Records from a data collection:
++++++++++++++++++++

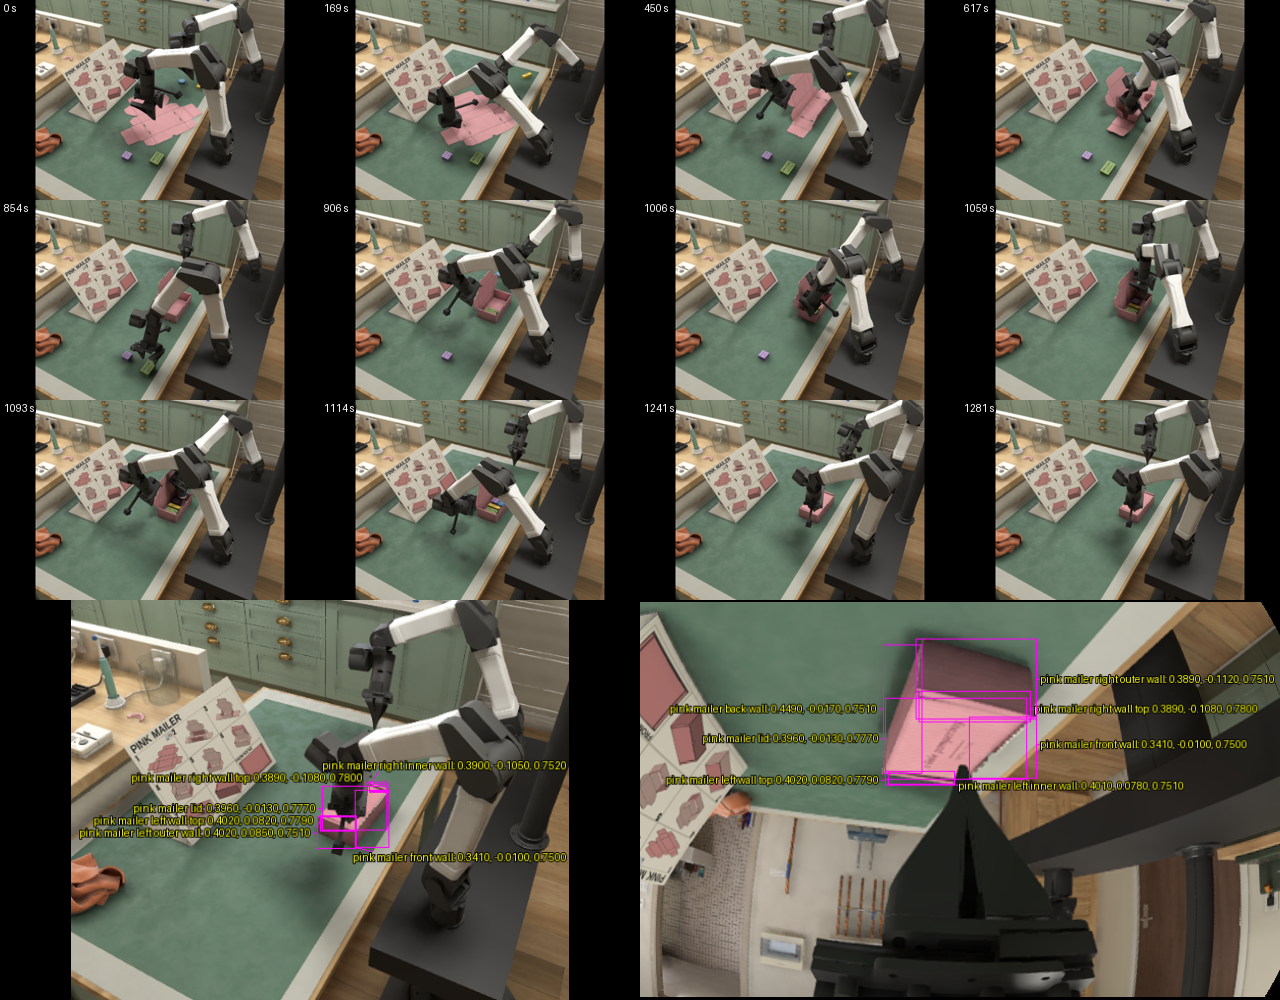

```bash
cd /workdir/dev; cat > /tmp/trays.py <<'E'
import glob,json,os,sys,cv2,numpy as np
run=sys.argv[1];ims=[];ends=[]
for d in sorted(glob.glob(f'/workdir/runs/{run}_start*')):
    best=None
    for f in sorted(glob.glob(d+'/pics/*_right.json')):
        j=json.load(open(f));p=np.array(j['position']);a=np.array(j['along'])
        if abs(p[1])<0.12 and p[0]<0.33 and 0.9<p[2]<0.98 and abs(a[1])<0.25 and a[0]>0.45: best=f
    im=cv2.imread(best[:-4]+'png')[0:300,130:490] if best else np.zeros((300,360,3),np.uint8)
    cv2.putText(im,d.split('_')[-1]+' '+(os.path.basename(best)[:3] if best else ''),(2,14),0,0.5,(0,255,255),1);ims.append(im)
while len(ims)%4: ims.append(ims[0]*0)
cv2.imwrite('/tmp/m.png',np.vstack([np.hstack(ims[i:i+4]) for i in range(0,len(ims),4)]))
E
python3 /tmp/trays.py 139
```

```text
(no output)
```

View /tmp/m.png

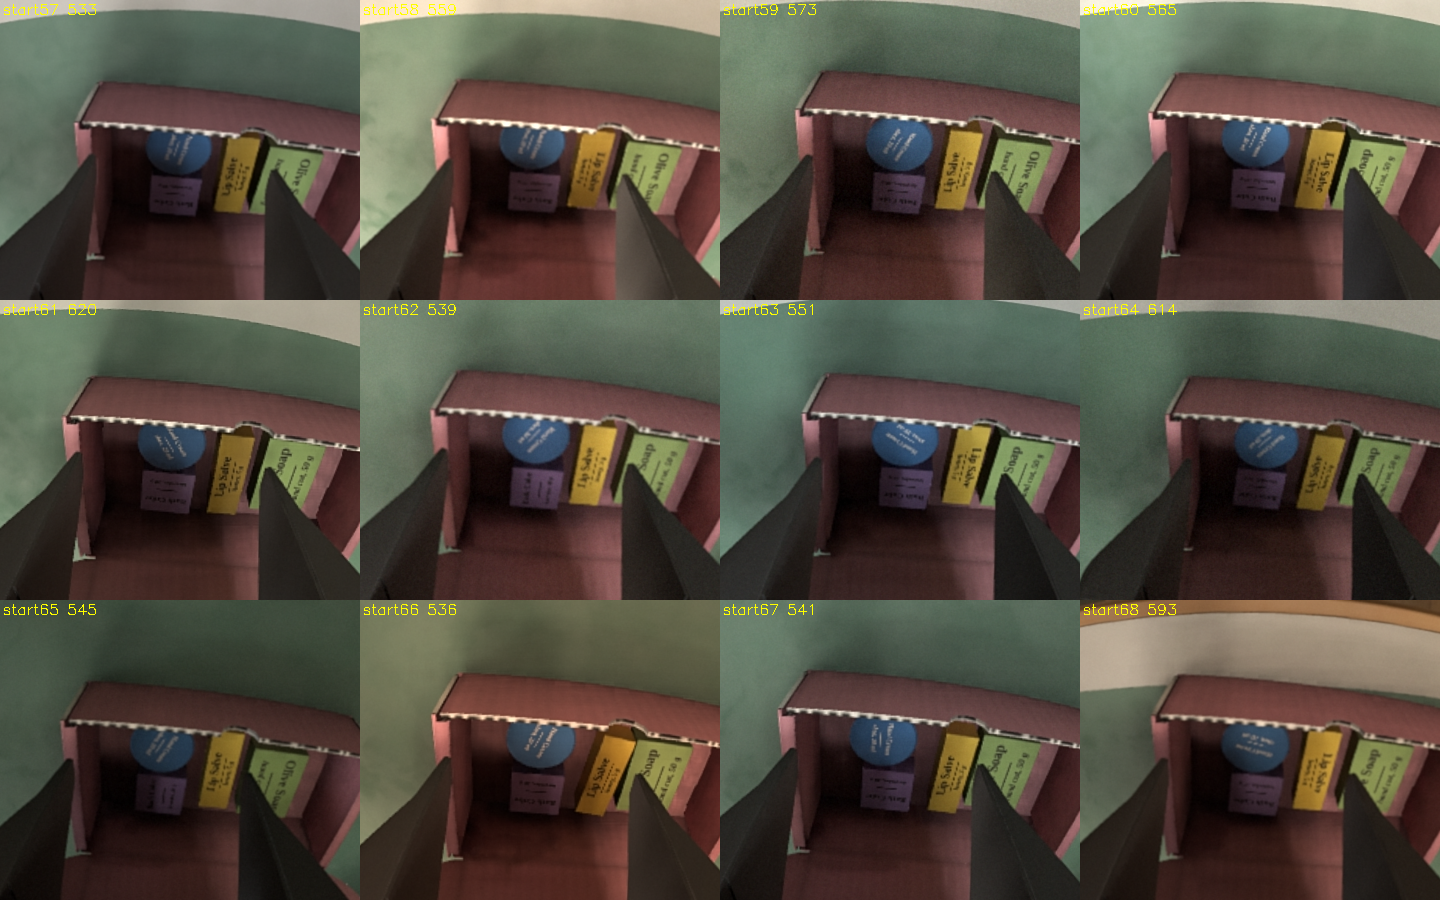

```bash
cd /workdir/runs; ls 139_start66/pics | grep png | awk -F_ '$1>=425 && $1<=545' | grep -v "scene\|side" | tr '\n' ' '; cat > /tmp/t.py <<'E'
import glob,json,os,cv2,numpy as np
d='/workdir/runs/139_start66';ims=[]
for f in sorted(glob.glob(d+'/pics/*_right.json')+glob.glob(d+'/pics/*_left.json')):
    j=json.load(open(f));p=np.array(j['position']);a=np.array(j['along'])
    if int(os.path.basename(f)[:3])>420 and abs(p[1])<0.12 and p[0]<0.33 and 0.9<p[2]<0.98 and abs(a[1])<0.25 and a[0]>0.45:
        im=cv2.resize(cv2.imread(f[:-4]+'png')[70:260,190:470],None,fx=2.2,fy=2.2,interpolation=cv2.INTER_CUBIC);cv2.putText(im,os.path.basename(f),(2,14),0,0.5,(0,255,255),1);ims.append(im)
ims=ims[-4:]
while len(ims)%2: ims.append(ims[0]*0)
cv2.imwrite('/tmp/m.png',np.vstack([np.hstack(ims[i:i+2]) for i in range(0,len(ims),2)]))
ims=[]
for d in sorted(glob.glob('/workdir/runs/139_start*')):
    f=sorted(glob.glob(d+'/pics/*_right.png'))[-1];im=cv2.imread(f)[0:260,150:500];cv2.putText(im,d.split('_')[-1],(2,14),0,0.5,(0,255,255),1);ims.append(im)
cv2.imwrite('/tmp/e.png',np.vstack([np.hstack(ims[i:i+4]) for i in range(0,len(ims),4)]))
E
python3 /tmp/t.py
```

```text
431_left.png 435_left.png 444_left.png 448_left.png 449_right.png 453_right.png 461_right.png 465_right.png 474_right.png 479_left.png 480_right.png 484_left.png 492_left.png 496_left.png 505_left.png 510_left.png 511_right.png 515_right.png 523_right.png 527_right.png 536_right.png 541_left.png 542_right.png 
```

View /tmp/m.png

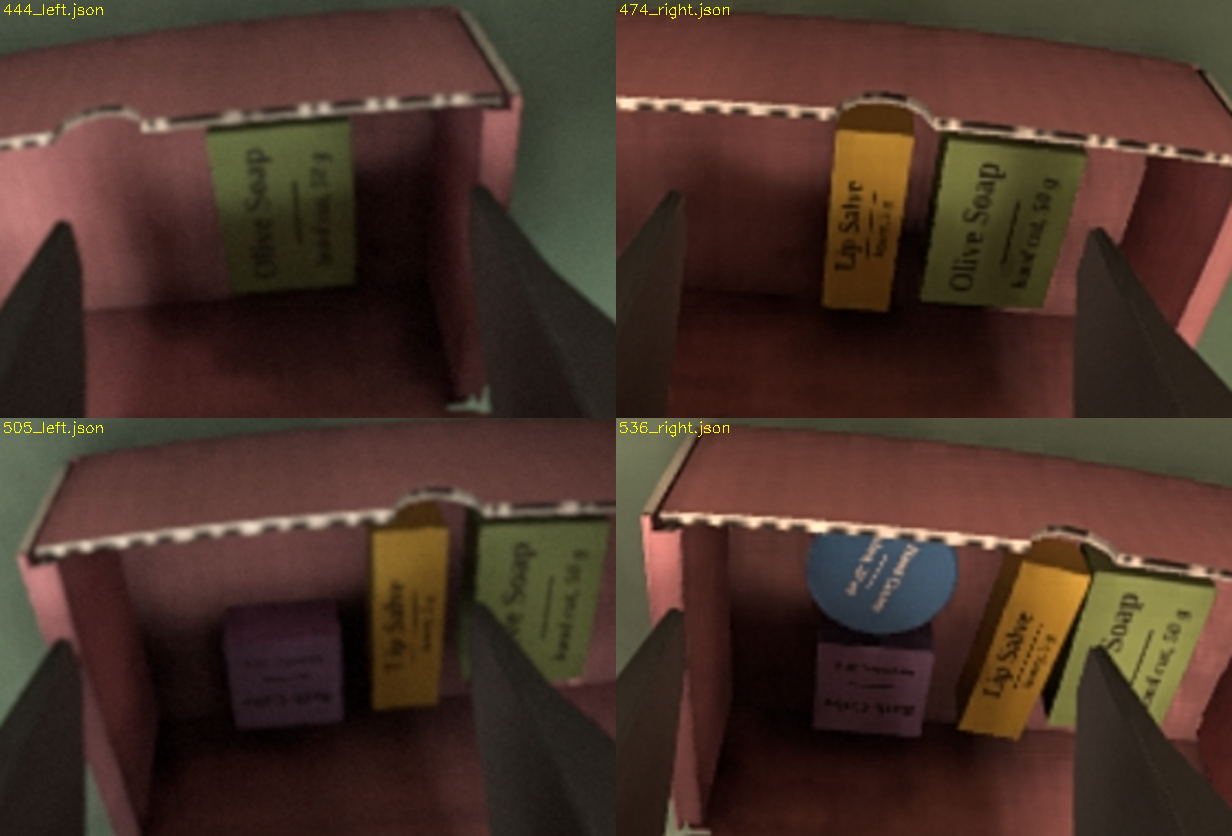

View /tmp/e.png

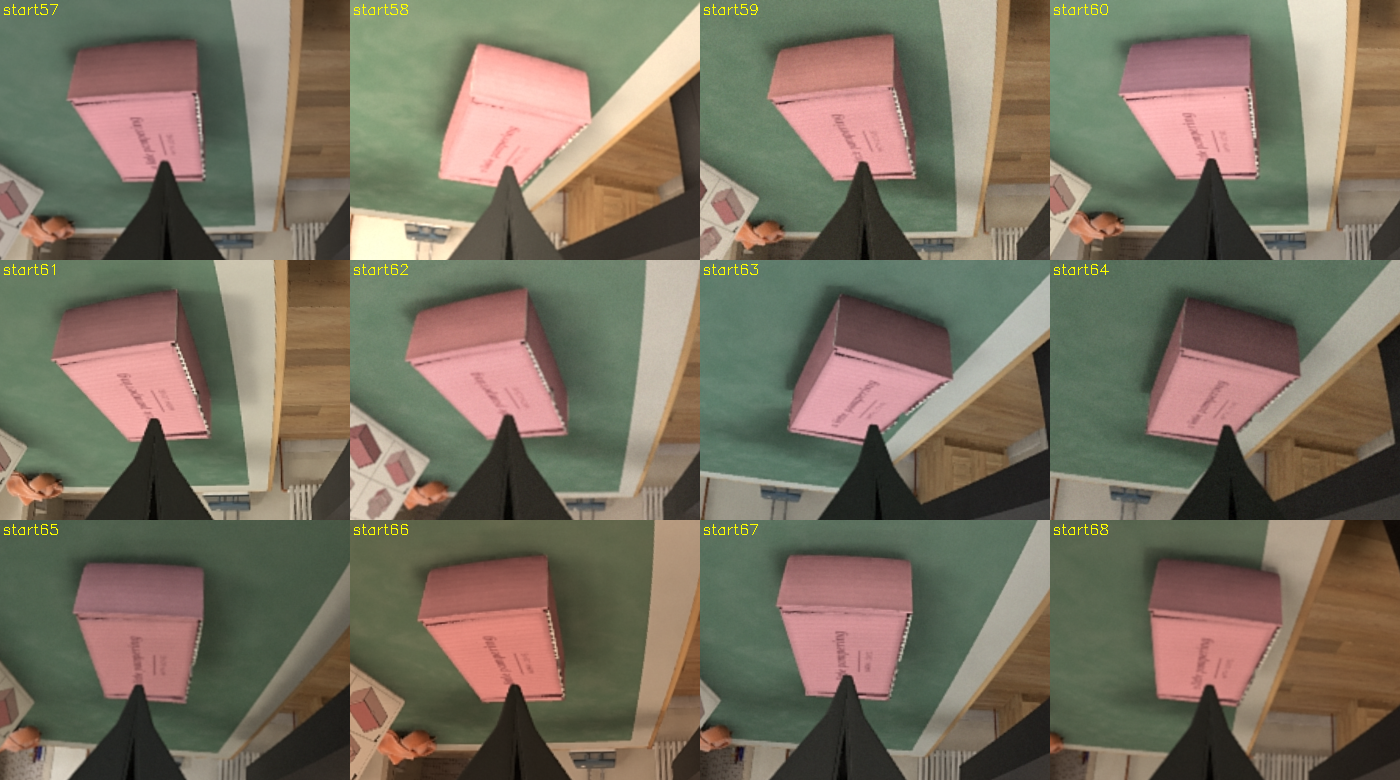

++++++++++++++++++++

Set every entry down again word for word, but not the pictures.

```bash
cd /workdir/dev; cat > /tmp/trays.py <<'E'
import glob,json,os,sys,cv2,numpy as np
run=sys.argv[1];ims=[];ends=[]
for d in sorted(glob.glob(f'/workdir/runs/{run}_start*')):
    best=None
    for f in sorted(glob.glob(d+'/pics/*_right.json')):
        j=json.load(open(f));p=np.array(j['position']);a=np.array(j['along'])
        if abs(p[1])<0.12 and p[0]<0.33 and 0.9<p[2]<0.98 and abs(a[1])<0.25 and a[0]>0.45: best=f
    im=cv2.imread(best[:-4]+'png')[0:300,130:490] if best else np.zeros((300,360,3),np.uint8)
    cv2.putText(im,d.split('_')[-1]+' '+(os.path.basename(best)[:3] if best else ''),(2,14),0,0.5,(0,255,255),1);ims.append(im)
while len(ims)%4: ims.append(ims[0]*0)
cv2.imwrite('/tmp/m.png',np.vstack([np.hstack(ims[i:i+4]) for i in range(0,len(ims),4)]))
E
python3 /tmp/trays.py 139
```

```text
(no output)
```

View /tmp/m.png


```bash
cd /workdir/runs; ls 139_start66/pics | grep png | awk -F_ '$1>=425 && $1<=545' | grep -v "scene\|side" | tr '\n' ' '; cat > /tmp/t.py <<'E'
import glob,json,os,cv2,numpy as np
d='/workdir/runs/139_start66';ims=[]
for f in sorted(glob.glob(d+'/pics/*_right.json')+glob.glob(d+'/pics/*_left.json')):
    j=json.load(open(f));p=np.array(j['position']);a=np.array(j['along'])
    if int(os.path.basename(f)[:3])>420 and abs(p[1])<0.12 and p[0]<0.33 and 0.9<p[2]<0.98 and abs(a[1])<0.25 and a[0]>0.45:
        im=cv2.resize(cv2.imread(f[:-4]+'png')[70:260,190:470],None,fx=2.2,fy=2.2,interpolation=cv2.INTER_CUBIC);cv2.putText(im,os.path.basename(f),(2,14),0,0.5,(0,255,255),1);ims.append(im)
ims=ims[-4:]
while len(ims)%2: ims.append(ims[0]*0)
cv2.imwrite('/tmp/m.png',np.vstack([np.hstack(ims[i:i+2]) for i in range(0,len(ims),2)]))
ims=[]
for d in sorted(glob.glob('/workdir/runs/139_start*')):
    f=sorted(glob.glob(d+'/pics/*_right.png'))[-1];im=cv2.imread(f)[0:260,150:500];cv2.putText(im,d.split('_')[-1],(2,14),0,0.5,(0,255,255),1);ims.append(im)
cv2.imwrite('/tmp/e.png',np.vstack([np.hstack(ims[i:i+4]) for i in range(0,len(ims),4)]))
E
python3 /tmp/t.py
```

```text
431_left.png 435_left.png 444_left.png 448_left.png 449_right.png 453_right.png 461_right.png 465_right.png 474_right.png 479_left.png 480_right.png 484_left.png 492_left.png 496_left.png 505_left.png 510_left.png 511_right.png 515_right.png 523_right.png 527_right.png 536_right.png 541_left.png 542_right.png 
```

View /tmp/m.png


View /tmp/e.png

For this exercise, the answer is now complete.